Un murmullo, mezcla de sorpresa y preocupación, comenzó a despertarse por toda la sala mientras el Alcalde, más afectado a cada momento, continuaba con su discurso:

—Veréis, cigarras, he recibido una carta de nuestras espías en Hormitrópolis que dice que las despensas de las hormigas rebosan de grano.

Mientras ellas trabajaban y recogían todo el grano que podían, ¿Qué hacíamos nosotras? Entonar hermosas melodías, ser la envidia de todos los animales del campo, sí, es cierto. Pero, ¿ahora qué? Ahora nadie se acuerda de nosotras y como siempre, si no le ponemos remedio, ¡la mayoría de nosotras morirá de hambre!

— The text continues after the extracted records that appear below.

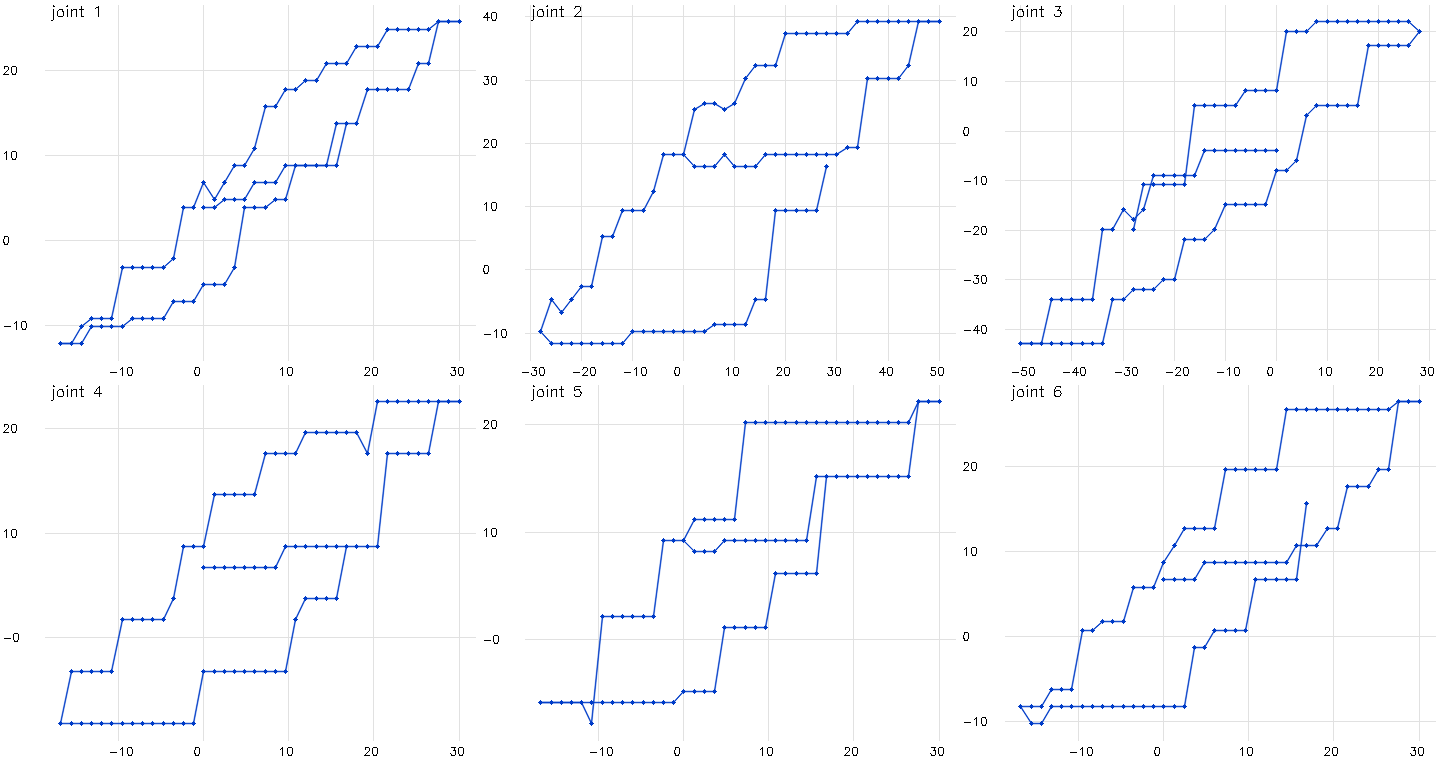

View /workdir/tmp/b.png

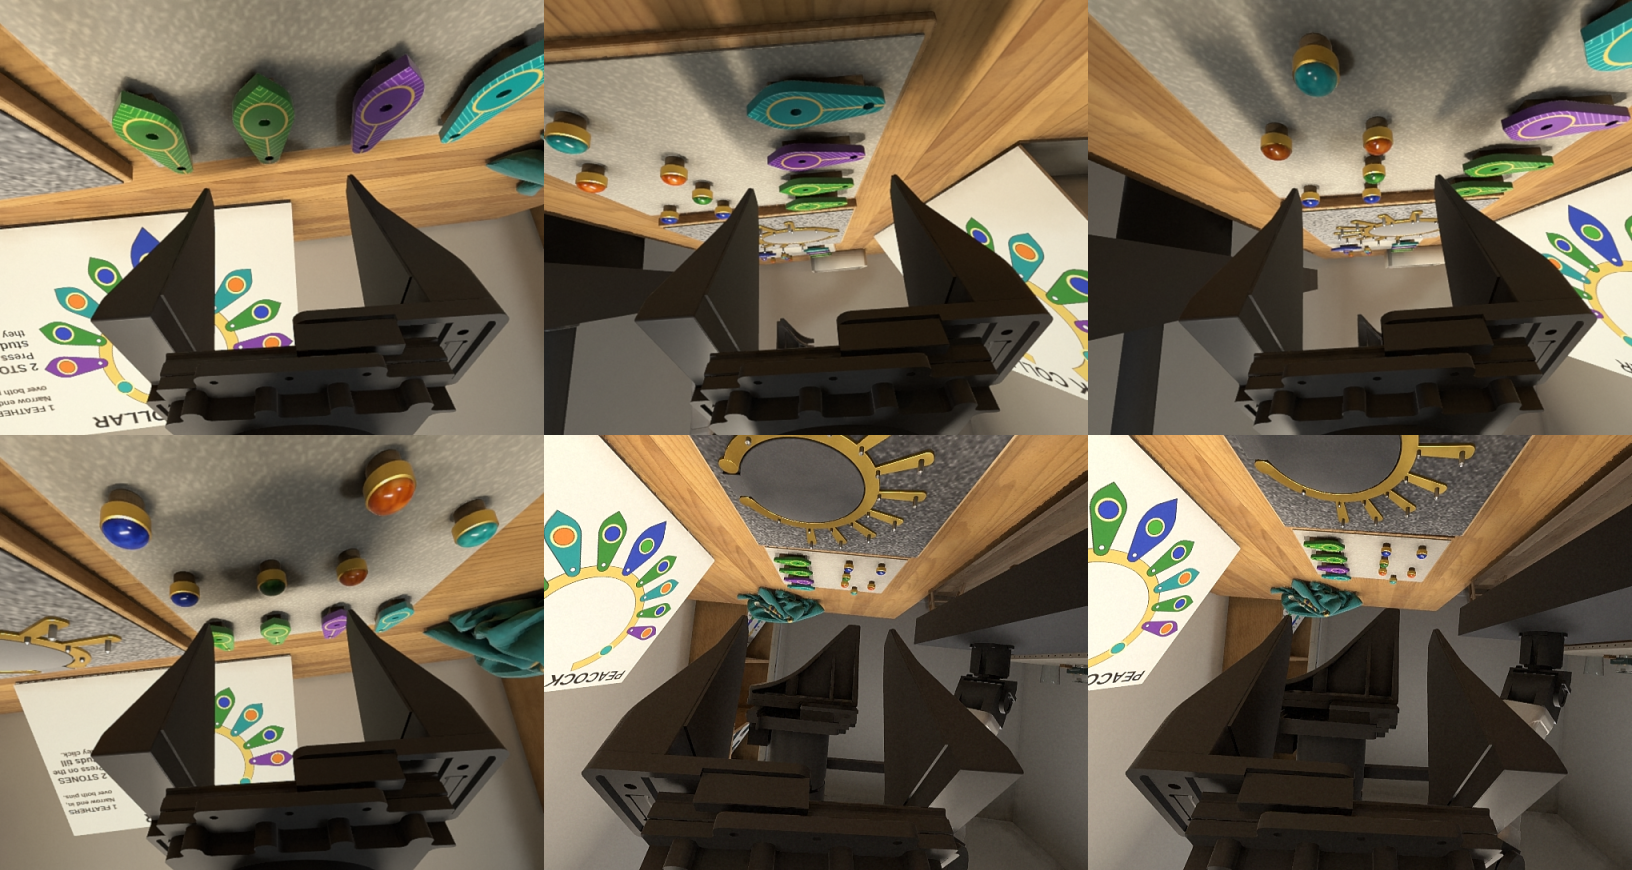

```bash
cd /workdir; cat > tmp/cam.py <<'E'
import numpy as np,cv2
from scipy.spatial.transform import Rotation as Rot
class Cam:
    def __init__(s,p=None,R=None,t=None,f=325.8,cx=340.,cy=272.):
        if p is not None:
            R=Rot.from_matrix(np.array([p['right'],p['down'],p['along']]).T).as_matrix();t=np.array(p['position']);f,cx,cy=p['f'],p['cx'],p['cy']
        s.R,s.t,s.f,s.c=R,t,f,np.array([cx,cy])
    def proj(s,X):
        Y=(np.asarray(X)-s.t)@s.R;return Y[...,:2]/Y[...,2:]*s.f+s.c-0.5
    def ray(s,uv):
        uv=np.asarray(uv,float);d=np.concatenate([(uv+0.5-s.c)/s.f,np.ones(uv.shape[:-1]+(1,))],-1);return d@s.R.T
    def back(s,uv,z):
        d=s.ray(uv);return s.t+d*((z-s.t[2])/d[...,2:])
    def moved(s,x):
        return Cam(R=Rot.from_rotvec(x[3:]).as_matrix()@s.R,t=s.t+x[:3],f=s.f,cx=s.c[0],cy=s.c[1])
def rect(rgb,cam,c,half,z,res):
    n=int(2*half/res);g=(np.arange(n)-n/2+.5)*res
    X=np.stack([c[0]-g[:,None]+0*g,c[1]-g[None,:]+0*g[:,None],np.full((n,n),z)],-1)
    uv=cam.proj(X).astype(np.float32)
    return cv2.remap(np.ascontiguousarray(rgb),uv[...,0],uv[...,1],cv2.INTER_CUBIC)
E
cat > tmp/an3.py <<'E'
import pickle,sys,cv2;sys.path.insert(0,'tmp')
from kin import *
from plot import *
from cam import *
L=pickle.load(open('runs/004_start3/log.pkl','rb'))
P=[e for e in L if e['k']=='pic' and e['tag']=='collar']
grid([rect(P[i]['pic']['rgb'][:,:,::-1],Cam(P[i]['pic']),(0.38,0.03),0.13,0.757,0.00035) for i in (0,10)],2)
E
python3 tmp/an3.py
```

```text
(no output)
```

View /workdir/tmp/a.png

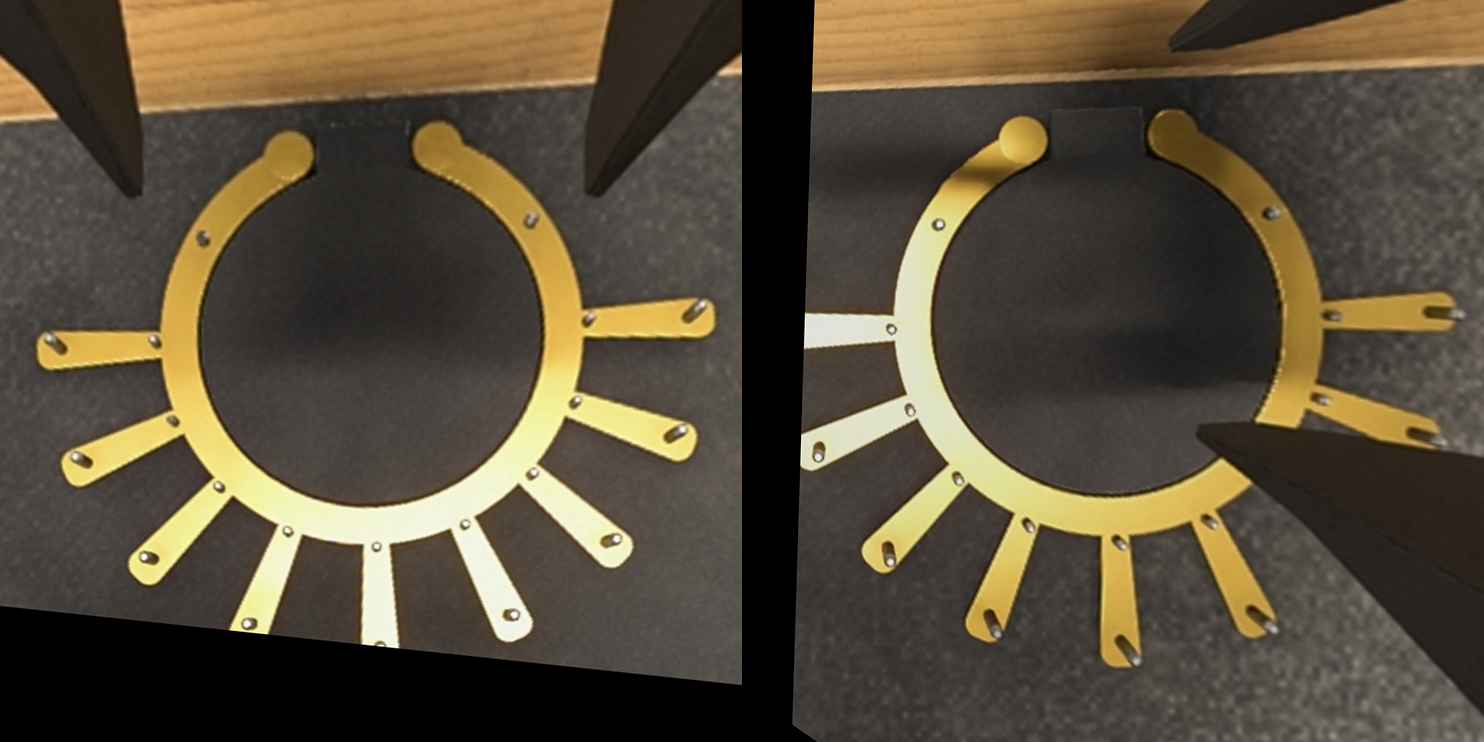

Con el punto y final del discurso del Alcalde, un silencio sepulcral se apoderó del lugar. Un silencio que no tardó en romperse.

—Pero, ¿y lo bien que lo hemos pasado?

—¡¿Qué?! ¿Quién ha dicho semejante tontería? —Preguntó la cigarra Alcalde, furiosa.

—Perdone, señor Alcalde —dijo alguna de las cigarra situadas más cercanas al púlpito—, no lo tome en consideración, ha sido cigarra Boba.

—Ya veo… Está bien, sigamos. —Respiró hondo y carraspeó, tratando de recuperar la concentración y la compostura—. ¿Alguna de vosotras tiene alguna idea que nos salve de una muerte segura?

De nuevo, el murmullo se apoderó de la sala, pero de una forma más inquietante esta vez. Las cigarras cada vez se sentían más agitadas y más nerviosas. Ninguna era capaz de sacar nada en claro.

—¡Basta! —Clamó con voz grave el Alcalde al cabo de unos minutos de incesante rumor y alzando el bastón.

—¡Silencio! ¡Silencio! —Repitieron al unísono las cigarras Pregonera y Contadora—. ¡Ha dicho que todas en silencio!

La contundencia del Alcalde pareció surtir efecto bajo la comunidad, que calló al instante.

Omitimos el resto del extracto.